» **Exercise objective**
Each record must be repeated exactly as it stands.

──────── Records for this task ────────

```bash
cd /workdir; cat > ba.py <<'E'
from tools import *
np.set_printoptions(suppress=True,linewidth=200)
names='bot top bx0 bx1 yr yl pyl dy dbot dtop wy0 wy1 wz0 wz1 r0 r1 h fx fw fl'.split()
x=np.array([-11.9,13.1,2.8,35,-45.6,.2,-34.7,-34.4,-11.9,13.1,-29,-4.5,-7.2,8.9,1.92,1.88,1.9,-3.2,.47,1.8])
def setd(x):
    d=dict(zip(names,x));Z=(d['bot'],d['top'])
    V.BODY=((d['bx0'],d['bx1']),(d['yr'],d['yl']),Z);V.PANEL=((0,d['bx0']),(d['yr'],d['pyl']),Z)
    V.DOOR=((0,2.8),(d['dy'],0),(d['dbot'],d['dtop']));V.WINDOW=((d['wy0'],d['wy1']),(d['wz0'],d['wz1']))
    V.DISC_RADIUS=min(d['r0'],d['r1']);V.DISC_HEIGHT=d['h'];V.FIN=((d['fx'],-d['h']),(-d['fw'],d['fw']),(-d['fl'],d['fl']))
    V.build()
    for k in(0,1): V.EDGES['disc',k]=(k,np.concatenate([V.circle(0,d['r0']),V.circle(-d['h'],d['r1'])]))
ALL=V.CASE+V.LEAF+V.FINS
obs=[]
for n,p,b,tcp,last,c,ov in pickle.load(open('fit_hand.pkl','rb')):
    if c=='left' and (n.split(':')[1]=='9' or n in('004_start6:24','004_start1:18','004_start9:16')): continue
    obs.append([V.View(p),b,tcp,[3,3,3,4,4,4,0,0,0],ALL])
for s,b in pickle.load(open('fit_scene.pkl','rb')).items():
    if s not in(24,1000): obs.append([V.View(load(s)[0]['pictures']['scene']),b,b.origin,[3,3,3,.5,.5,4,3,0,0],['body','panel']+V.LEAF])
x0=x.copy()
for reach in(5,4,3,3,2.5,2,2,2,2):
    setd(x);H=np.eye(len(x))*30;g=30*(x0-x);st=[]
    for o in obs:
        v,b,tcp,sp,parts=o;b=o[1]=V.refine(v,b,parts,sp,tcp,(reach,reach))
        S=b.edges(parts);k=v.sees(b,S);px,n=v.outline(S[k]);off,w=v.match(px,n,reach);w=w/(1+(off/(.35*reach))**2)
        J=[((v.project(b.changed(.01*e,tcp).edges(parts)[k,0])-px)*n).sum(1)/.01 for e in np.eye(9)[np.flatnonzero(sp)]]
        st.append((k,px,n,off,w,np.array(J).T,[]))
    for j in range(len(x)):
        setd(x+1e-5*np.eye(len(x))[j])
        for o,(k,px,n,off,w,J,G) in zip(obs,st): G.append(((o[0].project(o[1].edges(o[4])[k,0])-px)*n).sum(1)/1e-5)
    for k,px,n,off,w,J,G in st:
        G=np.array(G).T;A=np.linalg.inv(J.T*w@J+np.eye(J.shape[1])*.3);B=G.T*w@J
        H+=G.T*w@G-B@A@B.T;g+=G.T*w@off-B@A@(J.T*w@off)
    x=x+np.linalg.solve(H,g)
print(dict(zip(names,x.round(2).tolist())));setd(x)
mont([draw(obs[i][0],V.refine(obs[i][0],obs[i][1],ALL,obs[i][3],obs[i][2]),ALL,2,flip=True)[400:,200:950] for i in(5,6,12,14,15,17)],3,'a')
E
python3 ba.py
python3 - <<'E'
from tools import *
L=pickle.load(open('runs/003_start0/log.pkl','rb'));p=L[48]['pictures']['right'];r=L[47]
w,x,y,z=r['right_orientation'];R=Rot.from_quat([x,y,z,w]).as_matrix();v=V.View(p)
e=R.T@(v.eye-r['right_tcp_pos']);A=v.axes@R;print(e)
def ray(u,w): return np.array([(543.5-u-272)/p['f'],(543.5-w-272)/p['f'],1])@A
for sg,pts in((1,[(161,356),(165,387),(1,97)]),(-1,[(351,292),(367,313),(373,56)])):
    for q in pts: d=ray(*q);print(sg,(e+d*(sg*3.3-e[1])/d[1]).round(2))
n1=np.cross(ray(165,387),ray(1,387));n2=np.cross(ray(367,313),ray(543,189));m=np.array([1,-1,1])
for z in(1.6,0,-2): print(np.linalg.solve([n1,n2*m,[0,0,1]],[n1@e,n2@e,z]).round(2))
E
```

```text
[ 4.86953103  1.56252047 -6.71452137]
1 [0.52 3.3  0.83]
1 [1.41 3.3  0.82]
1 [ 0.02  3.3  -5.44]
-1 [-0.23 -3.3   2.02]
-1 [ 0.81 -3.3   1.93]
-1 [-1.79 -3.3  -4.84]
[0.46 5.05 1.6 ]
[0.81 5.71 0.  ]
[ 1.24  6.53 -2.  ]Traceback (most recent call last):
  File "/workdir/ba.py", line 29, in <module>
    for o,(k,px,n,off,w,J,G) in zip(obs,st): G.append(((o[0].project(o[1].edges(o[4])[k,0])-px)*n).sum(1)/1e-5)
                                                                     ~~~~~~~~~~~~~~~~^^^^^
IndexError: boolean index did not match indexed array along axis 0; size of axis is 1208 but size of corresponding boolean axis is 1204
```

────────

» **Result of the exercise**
```bash
cd /workdir; cat > ba.py <<'E'
from tools import *
np.set_printoptions(suppress=True,linewidth=200)
names='bot top bx0 bx1 yr yl pyl dy dbot dtop wy0 wy1 wz0 wz1 r0 r1 h fx fw fl'.split()
x=np.array([-11.9,13.1,2.8,35,-45.6,.2,-34.7,-34.4,-11.9,13.1,-29,-4.5,-7.2,8.9,1.92,1.88,1.9,-3.2,.47,1.8])
def setd(x):
    d=dict(zip(names,x));Z=(d['bot'],d['top'])
    V.BODY=((d['bx0'],d['bx1']),(d['yr'],d['yl']),Z);V.PANEL=((0,d['bx0']),(d['yr'],d['pyl']),Z)
    V.DOOR=((0,2.8),(d['dy'],0),(d['dbot'],d['dtop']));V.WINDOW=((d['wy0'],d['wy1']),(d['wz0'],d['wz1']))
    V.DISC_RADIUS=min(d['r0'],d['r1']);V.DISC_HEIGHT=d['h'];V.FIN=((d['fx'],-d['h']),(-d['fw'],d['fw']),(-d['fl'],d['fl']))
    V.build()
    for k in(0,1): V.EDGES['disc',k]=(k,np.concatenate([V.circle(0,d['r0']),V.circle(-d['h'],d['r1'])]))
ALL=V.CASE+V.LEAF+V.FINS
obs=[]
for n,p,b,tcp,last,c,ov in pickle.load(open('fit_hand.pkl','rb')):
    if c=='left' and (n.split(':')[1]=='9' or n in('004_start6:24','004_start1:18','004_start9:16')): continue
    obs.append([V.View(p),b,tcp,[3,3,3,4,4,4,0,0,0],ALL])
for s,b in pickle.load(open('fit_scene.pkl','rb')).items():
    if s not in(24,1000): obs.append([V.View(load(s)[0]['pictures']['scene']),b,b.origin,[3,3,3,.5,.5,4,3,0,0],['body','panel']+V.LEAF])
x0=x.copy()
for reach in(5,4,3,3,2.5,2,2,2,2):
    setd(x);H=np.eye(len(x))*30;g=30*(x0-x);st=[]
    for o in obs:
        v,b,tcp,sp,parts=o;b=o[1]=V.refine(v,b,parts,sp,tcp,(reach,reach))
        S=b.edges(parts);k=v.sees(b,S);px,n=v.outline(S[k]);off,w=v.match(px,n,reach);w=w/(1+(off/(.35*reach))**2)
        J=[((v.project(b.changed(.01*e,tcp).edges(parts)[k,0])-px)*n).sum(1)/.01 for e in np.eye(9)[np.flatnonzero(sp)]]
        st.append((k,px,n,off,w,np.array(J).T,[]))
    for j in range(len(x)):
        setd(x+1e-5*np.eye(len(x))[j])
        for o,(k,px,n,off,w,J,G) in zip(obs,st): G.append(((o[0].project(o[1].edges(o[4])[k,0])-px)*n).sum(1)/1e-5)
    for k,px,n,off,w,J,G in st:
        G=np.array(G).T;A=np.linalg.inv(J.T*w@J+np.eye(J.shape[1])*.3);B=G.T*w@J
        H+=G.T*w@G-B@A@B.T;g+=G.T*w@off-B@A@(J.T*w@off)
    x=x+np.linalg.solve(H,g)
print(dict(zip(names,x.round(2).tolist())));setd(x)
mont([draw(obs[i][0],V.refine(obs[i][0],obs[i][1],ALL,obs[i][3],obs[i][2]),ALL,2,flip=True)[400:,200:950] for i in(5,6,12,14,15,17)],3,'a')
E
python3 ba.py
python3 - <<'E'
from tools import *
L=pickle.load(open('runs/003_start0/log.pkl','rb'));p=L[48]['pictures']['right'];r=L[47]
w,x,y,z=r['right_orientation'];R=Rot.from_quat([x,y,z,w]).as_matrix();v=V.View(p)
e=R.T@(v.eye-r['right_tcp_pos']);A=v.axes@R;print(e)
def ray(u,w): return np.array([(543.5-u-272)/p['f'],(543.5-w-272)/p['f'],1])@A
for sg,pts in((1,[(161,356),(165,387),(1,97)]),(-1,[(351,292),(367,313),(373,56)])):
    for q in pts: d=ray(*q);print(sg,(e+d*(sg*3.3-e[1])/d[1]).round(2))
n1=np.cross(ray(165,387),ray(1,387));n2=np.cross(ray(367,313),ray(543,189));m=np.array([1,-1,1])
for z in(1.6,0,-2): print(np.linalg.solve([n1,n2*m,[0,0,1]],[n1@e,n2@e,z]).round(2))
E
```

```text
[ 4.86953103  1.56252047 -6.71452137]
1 [0.52 3.3  0.83]
1 [1.41 3.3  0.82]
1 [ 0.02  3.3  -5.44]
-1 [-0.23 -3.3   2.02]
-1 [ 0.81 -3.3   1.93]
-1 [-1.79 -3.3  -4.84]
[0.46 5.05 1.6 ]
[0.81 5.71 0.  ]
[ 1.24  6.53 -2.  ]Traceback (most recent call last):
  File "/workdir/ba.py", line 29, in <module>
    for o,(k,px,n,off,w,J,G) in zip(obs,st): G.append(((o[0].project(o[1].edges(o[4])[k,0])-px)*n).sum(1)/1e-5)
                                                                     ~~~~~~~~~~~~~~~~^^^^^
IndexError: boolean index did not match indexed array along axis 0; size of axis is 1208 but size of corresponding boolean axis is 1204
```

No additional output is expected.